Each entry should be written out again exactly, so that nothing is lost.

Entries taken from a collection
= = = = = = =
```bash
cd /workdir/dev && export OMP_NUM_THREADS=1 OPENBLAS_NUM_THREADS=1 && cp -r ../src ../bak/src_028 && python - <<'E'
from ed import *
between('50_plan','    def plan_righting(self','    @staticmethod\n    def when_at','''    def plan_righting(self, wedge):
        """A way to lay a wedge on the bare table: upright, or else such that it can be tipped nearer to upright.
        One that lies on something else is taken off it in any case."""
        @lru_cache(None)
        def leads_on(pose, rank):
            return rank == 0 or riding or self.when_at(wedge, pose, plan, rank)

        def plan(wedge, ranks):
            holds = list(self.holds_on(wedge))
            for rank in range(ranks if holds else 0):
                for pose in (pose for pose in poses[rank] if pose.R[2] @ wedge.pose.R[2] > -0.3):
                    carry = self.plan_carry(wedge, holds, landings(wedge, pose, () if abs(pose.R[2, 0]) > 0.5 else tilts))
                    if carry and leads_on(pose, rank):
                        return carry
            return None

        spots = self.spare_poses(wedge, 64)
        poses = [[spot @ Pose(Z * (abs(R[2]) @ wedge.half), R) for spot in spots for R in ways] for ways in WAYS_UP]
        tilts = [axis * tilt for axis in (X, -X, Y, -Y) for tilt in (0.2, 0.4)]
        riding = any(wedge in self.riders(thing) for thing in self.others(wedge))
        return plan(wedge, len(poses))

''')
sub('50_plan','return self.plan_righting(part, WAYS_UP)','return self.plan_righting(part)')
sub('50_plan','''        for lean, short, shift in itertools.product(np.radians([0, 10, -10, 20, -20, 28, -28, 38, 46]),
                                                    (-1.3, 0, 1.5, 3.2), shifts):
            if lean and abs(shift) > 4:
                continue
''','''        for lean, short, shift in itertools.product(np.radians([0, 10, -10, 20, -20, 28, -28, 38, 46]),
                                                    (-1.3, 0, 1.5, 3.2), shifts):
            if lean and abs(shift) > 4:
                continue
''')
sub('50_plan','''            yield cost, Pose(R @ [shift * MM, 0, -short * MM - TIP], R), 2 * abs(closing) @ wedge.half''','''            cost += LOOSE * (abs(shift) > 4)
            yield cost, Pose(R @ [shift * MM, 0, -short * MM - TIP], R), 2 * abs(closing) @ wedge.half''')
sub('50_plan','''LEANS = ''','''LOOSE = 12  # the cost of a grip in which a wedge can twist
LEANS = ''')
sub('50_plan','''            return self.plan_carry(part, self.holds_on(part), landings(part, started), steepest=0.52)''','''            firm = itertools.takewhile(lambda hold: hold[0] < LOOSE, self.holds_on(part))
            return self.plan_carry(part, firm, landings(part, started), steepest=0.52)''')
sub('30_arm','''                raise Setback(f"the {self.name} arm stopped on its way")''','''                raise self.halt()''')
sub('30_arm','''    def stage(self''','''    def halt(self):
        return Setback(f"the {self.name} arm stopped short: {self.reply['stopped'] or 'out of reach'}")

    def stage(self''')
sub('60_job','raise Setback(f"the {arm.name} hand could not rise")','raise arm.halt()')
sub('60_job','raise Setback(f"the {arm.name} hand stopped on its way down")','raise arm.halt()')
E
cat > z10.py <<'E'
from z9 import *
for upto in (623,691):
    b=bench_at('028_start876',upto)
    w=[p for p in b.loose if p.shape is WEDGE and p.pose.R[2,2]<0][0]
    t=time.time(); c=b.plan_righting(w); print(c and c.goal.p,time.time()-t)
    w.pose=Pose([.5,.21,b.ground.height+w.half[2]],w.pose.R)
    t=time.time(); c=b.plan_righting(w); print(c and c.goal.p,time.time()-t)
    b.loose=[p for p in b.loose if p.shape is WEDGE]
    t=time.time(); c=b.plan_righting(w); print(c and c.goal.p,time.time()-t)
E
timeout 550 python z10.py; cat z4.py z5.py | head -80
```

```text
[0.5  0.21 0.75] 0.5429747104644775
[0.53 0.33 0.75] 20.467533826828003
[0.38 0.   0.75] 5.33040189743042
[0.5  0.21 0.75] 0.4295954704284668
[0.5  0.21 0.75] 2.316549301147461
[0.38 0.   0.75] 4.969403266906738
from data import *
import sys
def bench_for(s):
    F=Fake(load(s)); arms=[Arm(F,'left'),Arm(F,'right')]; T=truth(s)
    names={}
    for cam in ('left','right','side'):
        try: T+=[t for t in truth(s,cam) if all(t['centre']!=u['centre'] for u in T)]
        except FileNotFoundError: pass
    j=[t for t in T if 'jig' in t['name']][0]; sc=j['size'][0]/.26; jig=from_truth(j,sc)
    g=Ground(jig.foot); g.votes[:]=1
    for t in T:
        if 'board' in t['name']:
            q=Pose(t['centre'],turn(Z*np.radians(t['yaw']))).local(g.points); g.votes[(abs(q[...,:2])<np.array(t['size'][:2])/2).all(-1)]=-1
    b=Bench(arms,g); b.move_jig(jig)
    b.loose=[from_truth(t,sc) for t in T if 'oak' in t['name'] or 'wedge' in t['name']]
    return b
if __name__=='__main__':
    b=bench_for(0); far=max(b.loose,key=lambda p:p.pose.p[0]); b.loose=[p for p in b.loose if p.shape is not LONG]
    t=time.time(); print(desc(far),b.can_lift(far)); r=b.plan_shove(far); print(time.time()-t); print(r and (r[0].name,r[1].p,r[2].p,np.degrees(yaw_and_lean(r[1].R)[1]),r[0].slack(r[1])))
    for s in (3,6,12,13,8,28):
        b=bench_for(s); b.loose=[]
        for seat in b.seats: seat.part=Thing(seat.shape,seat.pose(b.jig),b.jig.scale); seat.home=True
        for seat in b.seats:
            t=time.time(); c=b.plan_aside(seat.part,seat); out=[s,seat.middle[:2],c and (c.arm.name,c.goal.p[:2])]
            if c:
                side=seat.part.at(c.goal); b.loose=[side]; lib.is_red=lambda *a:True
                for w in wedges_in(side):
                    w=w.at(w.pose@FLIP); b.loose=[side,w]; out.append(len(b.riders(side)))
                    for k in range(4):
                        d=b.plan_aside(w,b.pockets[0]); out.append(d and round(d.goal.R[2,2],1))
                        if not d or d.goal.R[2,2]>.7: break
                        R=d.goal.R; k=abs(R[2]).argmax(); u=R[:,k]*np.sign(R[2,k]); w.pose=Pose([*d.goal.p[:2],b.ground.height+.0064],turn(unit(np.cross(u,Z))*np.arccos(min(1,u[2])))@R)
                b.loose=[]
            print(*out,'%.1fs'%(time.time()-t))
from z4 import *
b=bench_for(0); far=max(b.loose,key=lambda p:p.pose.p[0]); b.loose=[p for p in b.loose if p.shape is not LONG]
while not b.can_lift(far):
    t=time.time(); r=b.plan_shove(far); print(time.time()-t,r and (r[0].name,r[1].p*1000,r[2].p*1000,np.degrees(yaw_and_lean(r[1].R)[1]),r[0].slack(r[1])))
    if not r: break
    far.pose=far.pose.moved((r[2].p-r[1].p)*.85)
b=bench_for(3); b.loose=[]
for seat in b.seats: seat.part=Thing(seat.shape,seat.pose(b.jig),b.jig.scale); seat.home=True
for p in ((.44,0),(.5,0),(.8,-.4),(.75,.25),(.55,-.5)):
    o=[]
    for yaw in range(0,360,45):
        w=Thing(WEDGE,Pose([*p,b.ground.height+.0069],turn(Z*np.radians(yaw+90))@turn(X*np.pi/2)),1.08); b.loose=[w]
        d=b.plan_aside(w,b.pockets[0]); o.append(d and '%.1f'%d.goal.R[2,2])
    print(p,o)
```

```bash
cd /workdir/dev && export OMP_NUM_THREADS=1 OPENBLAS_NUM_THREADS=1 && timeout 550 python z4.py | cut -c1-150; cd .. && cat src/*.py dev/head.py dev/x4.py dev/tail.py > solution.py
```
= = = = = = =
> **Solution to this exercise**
```bash
cd /workdir/dev && export OMP_NUM_THREADS=1 OPENBLAS_NUM_THREADS=1 && cp -r ../src ../bak/src_028 && python - <<'E'
from ed import *
between('50_plan','    def plan_righting(self','    @staticmethod\n    def when_at','''    def plan_righting(self, wedge):
        """A way to lay a wedge on the bare table: upright, or else such that it can be tipped nearer to upright.
        One that lies on something else is taken off it in any case."""
        @lru_cache(None)
        def leads_on(pose, rank):
            return rank == 0 or riding or self.when_at(wedge, pose, plan, rank)

        def plan(wedge, ranks):
            holds = list(self.holds_on(wedge))
            for rank in range(ranks if holds else 0):
                for pose in (pose for pose in poses[rank] if pose.R[2] @ wedge.pose.R[2] > -0.3):
                    carry = self.plan_carry(wedge, holds, landings(wedge, pose, () if abs(pose.R[2, 0]) > 0.5 else tilts))
                    if carry and leads_on(pose, rank):
                        return carry
            return None

        spots = self.spare_poses(wedge, 64)
        poses = [[spot @ Pose(Z * (abs(R[2]) @ wedge.half), R) for spot in spots for R in ways] for ways in WAYS_UP]
        tilts = [axis * tilt for axis in (X, -X, Y, -Y) for tilt in (0.2, 0.4)]
        riding = any(wedge in self.riders(thing) for thing in self.others(wedge))
        return plan(wedge, len(poses))

''')
sub('50_plan','return self.plan_righting(part, WAYS_UP)','return self.plan_righting(part)')
sub('50_plan','''        for lean, short, shift in itertools.product(np.radians([0, 10, -10, 20, -20, 28, -28, 38, 46]),
                                                    (-1.3, 0, 1.5, 3.2), shifts):
            if lean and abs(shift) > 4:
                continue
''','''        for lean, short, shift in itertools.product(np.radians([0, 10, -10, 20, -20, 28, -28, 38, 46]),
                                                    (-1.3, 0, 1.5, 3.2), shifts):
            if lean and abs(shift) > 4:
                continue
''')
sub('50_plan','''            yield cost, Pose(R @ [shift * MM, 0, -short * MM - TIP], R), 2 * abs(closing) @ wedge.half''','''            cost += LOOSE * (abs(shift) > 4)
            yield cost, Pose(R @ [shift * MM, 0, -short * MM - TIP], R), 2 * abs(closing) @ wedge.half''')
sub('50_plan','''LEANS = ''','''LOOSE = 12  # the cost of a grip in which a wedge can twist
LEANS = ''')
sub('50_plan','''            return self.plan_carry(part, self.holds_on(part), landings(part, started), steepest=0.52)''','''            firm = itertools.takewhile(lambda hold: hold[0] < LOOSE, self.holds_on(part))
            return self.plan_carry(part, firm, landings(part, started), steepest=0.52)''')
sub('30_arm','''                raise Setback(f"the {self.name} arm stopped on its way")''','''                raise self.halt()''')
sub('30_arm','''    def stage(self''','''    def halt(self):
        return Setback(f"the {self.name} arm stopped short: {self.reply['stopped'] or 'out of reach'}")

    def stage(self''')
sub('60_job','raise Setback(f"the {arm.name} hand could not rise")','raise arm.halt()')
sub('60_job','raise Setback(f"the {arm.name} hand stopped on its way down")','raise arm.halt()')
E
cat > z10.py <<'E'
from z9 import *
for upto in (623,691):
    b=bench_at('028_start876',upto)
    w=[p for p in b.loose if p.shape is WEDGE and p.pose.R[2,2]<0][0]
    t=time.time(); c=b.plan_righting(w); print(c and c.goal.p,time.time()-t)
    w.pose=Pose([.5,.21,b.ground.height+w.half[2]],w.pose.R)
    t=time.time(); c=b.plan_righting(w); print(c and c.goal.p,time.time()-t)
    b.loose=[p for p in b.loose if p.shape is WEDGE]
    t=time.time(); c=b.plan_righting(w); print(c and c.goal.p,time.time()-t)
E
timeout 550 python z10.py; cat z4.py z5.py | head -80
```

```text
[0.5  0.21 0.75] 0.5429747104644775
[0.53 0.33 0.75] 20.467533826828003
[0.38 0.   0.75] 5.33040189743042
[0.5  0.21 0.75] 0.4295954704284668
[0.5  0.21 0.75] 2.316549301147461
[0.38 0.   0.75] 4.969403266906738
from data import *
import sys
def bench_for(s):
    F=Fake(load(s)); arms=[Arm(F,'left'),Arm(F,'right')]; T=truth(s)
    names={}
    for cam in ('left','right','side'):
        try: T+=[t for t in truth(s,cam) if all(t['centre']!=u['centre'] for u in T)]
        except FileNotFoundError: pass
    j=[t for t in T if 'jig' in t['name']][0]; sc=j['size'][0]/.26; jig=from_truth(j,sc)
    g=Ground(jig.foot); g.votes[:]=1
    for t in T:
        if 'board' in t['name']:
            q=Pose(t['centre'],turn(Z*np.radians(t['yaw']))).local(g.points); g.votes[(abs(q[...,:2])<np.array(t['size'][:2])/2).all(-1)]=-1
    b=Bench(arms,g); b.move_jig(jig)
    b.loose=[from_truth(t,sc) for t in T if 'oak' in t['name'] or 'wedge' in t['name']]
    return b
if __name__=='__main__':
    b=bench_for(0); far=max(b.loose,key=lambda p:p.pose.p[0]); b.loose=[p for p in b.loose if p.shape is not LONG]
    t=time.time(); print(desc(far),b.can_lift(far)); r=b.plan_shove(far); print(time.time()-t); print(r and (r[0].name,r[1].p,r[2].p,np.degrees(yaw_and_lean(r[1].R)[1]),r[0].slack(r[1])))
    for s in (3,6,12,13,8,28):
        b=bench_for(s); b.loose=[]
        for seat in b.seats: seat.part=Thing(seat.shape,seat.pose(b.jig),b.jig.scale); seat.home=True
        for seat in b.seats:
            t=time.time(); c=b.plan_aside(seat.part,seat); out=[s,seat.middle[:2],c and (c.arm.name,c.goal.p[:2])]
            if c:
                side=seat.part.at(c.goal); b.loose=[side]; lib.is_red=lambda *a:True
                for w in wedges_in(side):
                    w=w.at(w.pose@FLIP); b.loose=[side,w]; out.append(len(b.riders(side)))
                    for k in range(4):
                        d=b.plan_aside(w,b.pockets[0]); out.append(d and round(d.goal.R[2,2],1))
                        if not d or d.goal.R[2,2]>.7: break
                        R=d.goal.R; k=abs(R[2]).argmax(); u=R[:,k]*np.sign(R[2,k]); w.pose=Pose([*d.goal.p[:2],b.ground.height+.0064],turn(unit(np.cross(u,Z))*np.arccos(min(1,u[2])))@R)
                b.loose=[]
            print(*out,'%.1fs'%(time.time()-t))
from z4 import *
b=bench_for(0); far=max(b.loose,key=lambda p:p.pose.p[0]); b.loose=[p for p in b.loose if p.shape is not LONG]
while not b.can_lift(far):
    t=time.time(); r=b.plan_shove(far); print(time.time()-t,r and (r[0].name,r[1].p*1000,r[2].p*1000,np.degrees(yaw_and_lean(r[1].R)[1]),r[0].slack(r[1])))
    if not r: break
    far.pose=far.pose.moved((r[2].p-r[1].p)*.85)
b=bench_for(3); b.loose=[]
for seat in b.seats: seat.part=Thing(seat.shape,seat.pose(b.jig),b.jig.scale); seat.home=True
for p in ((.44,0),(.5,0),(.8,-.4),(.75,.25),(.55,-.5)):
    o=[]
    for yaw in range(0,360,45):
        w=Thing(WEDGE,Pose([*p,b.ground.height+.0069],turn(Z*np.radians(yaw+90))@turn(X*np.pi/2)),1.08); b.loose=[w]
        d=b.plan_aside(w,b.pockets[0]); o.append(d and '%.1f'%d.goal.R[2,2])
    print(p,o)
```

```bash
cd /workdir/dev && export OMP_NUM_THREADS=1 OPENBLAS_NUM_THREADS=1 && timeout 550 python z4.py | cut -c1-150; cd .. && cat src/*.py dev/head.py dev/x4.py dev/tail.py > solution.py
```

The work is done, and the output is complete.